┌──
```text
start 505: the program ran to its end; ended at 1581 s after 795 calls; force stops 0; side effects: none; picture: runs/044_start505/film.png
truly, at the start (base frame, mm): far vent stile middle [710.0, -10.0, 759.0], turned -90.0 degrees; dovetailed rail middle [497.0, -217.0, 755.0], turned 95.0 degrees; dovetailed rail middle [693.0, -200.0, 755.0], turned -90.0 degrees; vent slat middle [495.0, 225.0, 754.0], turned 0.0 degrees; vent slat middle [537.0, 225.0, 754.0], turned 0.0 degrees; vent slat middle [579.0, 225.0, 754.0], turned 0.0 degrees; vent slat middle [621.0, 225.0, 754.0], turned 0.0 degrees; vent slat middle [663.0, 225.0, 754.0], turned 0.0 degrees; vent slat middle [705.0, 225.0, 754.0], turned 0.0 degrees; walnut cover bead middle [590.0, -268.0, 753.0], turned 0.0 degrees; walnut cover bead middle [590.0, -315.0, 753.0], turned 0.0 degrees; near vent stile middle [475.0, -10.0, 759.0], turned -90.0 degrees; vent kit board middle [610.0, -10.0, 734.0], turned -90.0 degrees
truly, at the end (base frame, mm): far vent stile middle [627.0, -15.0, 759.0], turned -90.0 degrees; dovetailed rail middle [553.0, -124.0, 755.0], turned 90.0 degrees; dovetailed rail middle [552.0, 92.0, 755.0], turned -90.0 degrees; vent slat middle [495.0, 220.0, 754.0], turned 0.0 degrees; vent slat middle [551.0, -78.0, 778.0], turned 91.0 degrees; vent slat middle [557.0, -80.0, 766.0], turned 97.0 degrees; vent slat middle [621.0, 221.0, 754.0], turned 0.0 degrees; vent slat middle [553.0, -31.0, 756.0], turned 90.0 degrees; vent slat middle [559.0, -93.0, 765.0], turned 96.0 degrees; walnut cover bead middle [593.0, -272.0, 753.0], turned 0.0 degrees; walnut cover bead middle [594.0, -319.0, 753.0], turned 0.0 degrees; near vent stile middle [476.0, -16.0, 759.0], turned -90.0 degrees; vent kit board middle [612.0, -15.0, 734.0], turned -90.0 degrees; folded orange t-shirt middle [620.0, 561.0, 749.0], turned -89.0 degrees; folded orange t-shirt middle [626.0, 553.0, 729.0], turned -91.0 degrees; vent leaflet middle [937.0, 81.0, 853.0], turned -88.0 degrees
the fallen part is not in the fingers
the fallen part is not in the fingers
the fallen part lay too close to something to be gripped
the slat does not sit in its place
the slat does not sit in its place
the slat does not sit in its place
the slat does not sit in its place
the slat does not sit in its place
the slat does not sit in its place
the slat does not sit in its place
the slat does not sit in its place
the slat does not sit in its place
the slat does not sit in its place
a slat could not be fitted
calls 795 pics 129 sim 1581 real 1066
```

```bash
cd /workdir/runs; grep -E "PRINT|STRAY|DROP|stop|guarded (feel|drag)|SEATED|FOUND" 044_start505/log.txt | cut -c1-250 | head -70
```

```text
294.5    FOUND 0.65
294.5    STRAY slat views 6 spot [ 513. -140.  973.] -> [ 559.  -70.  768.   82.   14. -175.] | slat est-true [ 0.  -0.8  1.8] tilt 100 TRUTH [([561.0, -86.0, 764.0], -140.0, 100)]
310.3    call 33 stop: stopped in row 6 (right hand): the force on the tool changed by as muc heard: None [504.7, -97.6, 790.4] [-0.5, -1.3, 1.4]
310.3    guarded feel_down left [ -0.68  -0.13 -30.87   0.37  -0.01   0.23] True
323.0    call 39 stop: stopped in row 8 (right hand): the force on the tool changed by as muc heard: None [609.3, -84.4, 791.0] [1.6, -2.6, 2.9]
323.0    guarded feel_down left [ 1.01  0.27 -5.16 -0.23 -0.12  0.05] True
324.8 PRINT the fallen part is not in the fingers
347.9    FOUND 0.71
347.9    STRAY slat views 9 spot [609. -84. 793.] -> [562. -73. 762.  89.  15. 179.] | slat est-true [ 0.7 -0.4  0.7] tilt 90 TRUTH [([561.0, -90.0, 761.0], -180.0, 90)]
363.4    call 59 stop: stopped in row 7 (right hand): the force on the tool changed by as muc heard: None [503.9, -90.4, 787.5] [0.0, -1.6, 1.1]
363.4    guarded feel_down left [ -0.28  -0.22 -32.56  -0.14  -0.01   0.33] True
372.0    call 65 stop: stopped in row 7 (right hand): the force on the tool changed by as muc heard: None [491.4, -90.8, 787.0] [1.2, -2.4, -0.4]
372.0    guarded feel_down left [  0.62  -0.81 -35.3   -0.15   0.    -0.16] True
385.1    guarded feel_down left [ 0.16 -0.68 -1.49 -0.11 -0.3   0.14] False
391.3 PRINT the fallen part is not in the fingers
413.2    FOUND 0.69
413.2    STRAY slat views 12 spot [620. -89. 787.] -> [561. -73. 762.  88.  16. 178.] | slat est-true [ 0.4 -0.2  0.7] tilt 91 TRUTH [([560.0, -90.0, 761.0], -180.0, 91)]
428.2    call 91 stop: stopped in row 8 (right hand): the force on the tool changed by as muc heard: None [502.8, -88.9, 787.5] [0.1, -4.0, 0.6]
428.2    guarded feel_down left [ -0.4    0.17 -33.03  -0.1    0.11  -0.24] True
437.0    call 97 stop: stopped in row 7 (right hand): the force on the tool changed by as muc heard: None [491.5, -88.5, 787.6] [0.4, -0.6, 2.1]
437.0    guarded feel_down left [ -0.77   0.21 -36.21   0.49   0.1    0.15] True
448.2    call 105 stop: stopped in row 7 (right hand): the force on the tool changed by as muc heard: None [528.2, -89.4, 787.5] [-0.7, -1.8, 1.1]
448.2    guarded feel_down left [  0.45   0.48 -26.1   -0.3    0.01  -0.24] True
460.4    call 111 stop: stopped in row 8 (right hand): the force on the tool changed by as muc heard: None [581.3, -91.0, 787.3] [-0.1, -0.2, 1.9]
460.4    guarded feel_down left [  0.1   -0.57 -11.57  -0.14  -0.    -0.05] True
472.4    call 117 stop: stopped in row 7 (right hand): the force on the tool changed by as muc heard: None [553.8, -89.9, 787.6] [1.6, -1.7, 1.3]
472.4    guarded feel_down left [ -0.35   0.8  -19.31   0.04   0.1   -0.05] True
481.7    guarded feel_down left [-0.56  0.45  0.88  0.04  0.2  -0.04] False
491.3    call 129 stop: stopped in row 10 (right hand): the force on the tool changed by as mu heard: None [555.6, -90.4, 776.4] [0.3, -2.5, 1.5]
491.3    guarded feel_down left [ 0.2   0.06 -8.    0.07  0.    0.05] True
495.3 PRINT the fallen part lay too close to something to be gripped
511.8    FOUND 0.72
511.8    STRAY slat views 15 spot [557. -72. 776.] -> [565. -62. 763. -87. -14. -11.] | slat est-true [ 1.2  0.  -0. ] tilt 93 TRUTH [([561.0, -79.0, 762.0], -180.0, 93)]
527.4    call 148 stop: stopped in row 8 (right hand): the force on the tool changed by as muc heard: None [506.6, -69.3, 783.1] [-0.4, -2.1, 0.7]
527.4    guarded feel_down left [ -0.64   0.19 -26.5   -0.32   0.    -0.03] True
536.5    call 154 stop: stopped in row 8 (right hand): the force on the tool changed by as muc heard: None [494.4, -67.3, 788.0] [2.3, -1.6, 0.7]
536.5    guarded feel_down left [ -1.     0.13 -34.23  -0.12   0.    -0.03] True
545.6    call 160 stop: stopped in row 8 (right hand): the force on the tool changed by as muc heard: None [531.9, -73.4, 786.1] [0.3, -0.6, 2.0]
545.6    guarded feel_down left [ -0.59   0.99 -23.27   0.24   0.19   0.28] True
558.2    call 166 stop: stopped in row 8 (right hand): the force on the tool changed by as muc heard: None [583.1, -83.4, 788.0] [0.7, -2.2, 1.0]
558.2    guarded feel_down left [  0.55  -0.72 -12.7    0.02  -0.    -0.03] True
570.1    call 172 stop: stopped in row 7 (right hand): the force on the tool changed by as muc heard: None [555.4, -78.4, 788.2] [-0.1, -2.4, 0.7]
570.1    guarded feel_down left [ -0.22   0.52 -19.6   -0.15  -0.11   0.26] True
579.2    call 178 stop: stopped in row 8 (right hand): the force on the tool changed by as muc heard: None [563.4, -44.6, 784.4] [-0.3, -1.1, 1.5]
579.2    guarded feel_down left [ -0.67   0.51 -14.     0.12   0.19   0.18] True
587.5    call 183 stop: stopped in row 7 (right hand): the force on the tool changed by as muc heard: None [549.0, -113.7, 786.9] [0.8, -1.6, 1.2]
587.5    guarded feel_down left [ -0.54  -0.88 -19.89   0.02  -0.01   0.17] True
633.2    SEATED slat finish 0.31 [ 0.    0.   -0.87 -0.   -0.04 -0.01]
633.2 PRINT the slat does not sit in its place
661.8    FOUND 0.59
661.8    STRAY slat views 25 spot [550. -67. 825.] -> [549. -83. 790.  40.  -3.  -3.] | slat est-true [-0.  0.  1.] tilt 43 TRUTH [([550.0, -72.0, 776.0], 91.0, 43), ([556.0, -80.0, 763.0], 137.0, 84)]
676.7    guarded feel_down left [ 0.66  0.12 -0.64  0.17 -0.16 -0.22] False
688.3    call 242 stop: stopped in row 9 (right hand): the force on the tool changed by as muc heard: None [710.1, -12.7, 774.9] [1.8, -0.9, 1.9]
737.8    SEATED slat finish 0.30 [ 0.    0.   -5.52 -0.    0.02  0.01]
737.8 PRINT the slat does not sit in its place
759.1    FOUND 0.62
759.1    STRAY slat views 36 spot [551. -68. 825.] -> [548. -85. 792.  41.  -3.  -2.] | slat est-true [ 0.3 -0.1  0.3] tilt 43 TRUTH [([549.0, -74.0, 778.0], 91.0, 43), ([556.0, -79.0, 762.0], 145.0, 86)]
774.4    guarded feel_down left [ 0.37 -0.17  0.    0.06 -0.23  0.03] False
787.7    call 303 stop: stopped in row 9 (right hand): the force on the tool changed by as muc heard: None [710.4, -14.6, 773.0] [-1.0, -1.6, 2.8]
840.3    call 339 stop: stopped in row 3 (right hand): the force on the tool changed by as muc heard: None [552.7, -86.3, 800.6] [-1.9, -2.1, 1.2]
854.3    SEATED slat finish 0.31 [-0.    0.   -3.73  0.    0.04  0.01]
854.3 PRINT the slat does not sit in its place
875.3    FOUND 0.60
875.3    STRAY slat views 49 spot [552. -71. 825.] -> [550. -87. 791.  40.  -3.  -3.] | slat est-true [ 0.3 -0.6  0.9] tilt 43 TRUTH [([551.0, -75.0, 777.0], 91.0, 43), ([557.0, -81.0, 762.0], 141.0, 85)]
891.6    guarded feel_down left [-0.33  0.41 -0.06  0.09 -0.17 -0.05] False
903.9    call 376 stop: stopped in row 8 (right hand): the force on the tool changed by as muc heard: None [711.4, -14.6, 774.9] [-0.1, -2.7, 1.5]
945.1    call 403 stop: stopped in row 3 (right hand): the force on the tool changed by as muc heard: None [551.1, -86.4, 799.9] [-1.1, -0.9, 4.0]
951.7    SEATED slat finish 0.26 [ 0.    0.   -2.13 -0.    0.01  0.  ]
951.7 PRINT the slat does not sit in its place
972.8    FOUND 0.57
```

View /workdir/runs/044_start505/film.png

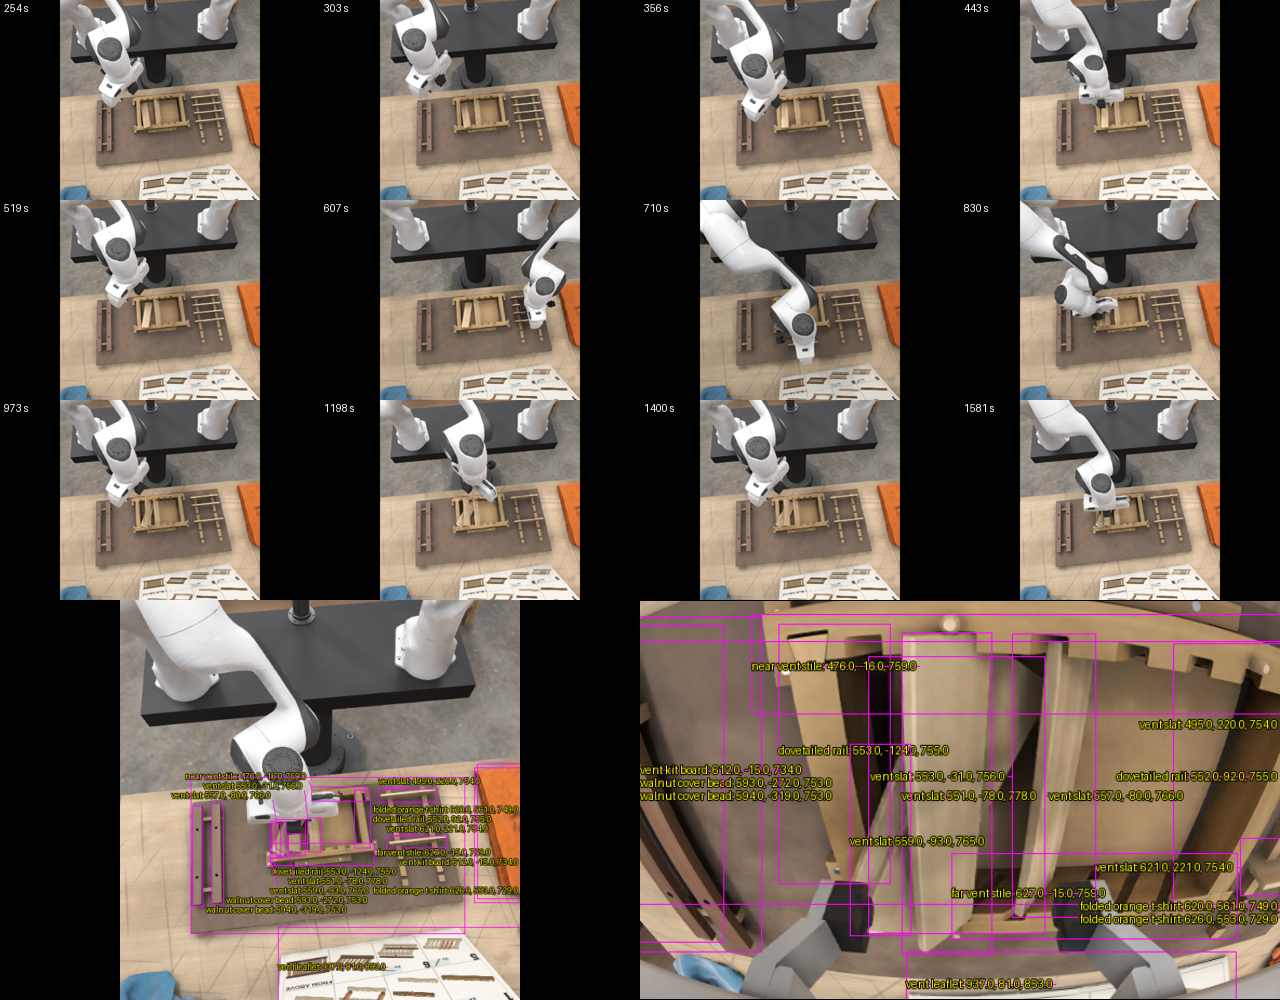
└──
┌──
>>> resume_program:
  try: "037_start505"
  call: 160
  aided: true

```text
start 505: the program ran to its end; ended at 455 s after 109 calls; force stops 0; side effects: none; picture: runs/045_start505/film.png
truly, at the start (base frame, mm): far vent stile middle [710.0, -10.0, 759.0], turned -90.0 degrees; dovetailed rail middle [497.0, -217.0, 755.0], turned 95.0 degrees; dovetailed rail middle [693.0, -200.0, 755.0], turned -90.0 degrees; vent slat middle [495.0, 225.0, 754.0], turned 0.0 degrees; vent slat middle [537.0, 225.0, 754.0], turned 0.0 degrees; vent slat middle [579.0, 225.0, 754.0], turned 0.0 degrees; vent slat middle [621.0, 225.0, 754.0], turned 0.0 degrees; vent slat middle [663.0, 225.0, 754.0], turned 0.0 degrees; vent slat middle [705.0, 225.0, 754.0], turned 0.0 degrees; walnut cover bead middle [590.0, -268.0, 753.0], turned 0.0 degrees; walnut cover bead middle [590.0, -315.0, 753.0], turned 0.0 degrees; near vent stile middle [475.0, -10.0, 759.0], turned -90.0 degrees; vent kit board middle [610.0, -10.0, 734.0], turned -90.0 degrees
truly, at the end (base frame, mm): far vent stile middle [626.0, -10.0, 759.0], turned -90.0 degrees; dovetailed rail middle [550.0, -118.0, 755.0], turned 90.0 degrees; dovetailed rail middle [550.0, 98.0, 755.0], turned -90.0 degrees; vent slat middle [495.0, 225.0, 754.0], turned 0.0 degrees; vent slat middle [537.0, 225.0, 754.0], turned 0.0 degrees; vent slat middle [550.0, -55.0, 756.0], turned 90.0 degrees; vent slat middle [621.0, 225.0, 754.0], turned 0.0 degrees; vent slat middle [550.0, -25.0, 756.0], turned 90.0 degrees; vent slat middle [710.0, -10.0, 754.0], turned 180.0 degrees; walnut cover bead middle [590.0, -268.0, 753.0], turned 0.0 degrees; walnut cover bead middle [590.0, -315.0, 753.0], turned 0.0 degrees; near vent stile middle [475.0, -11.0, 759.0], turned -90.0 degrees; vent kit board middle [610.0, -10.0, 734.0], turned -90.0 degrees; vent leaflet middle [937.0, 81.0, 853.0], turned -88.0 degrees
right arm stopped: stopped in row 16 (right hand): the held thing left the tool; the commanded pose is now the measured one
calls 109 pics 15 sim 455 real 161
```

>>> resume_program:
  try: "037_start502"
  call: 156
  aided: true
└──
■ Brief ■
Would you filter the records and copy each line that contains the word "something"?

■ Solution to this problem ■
the fallen part lay too close to something to be gripped
495.3 PRINT the fallen part lay too close to something to be gripped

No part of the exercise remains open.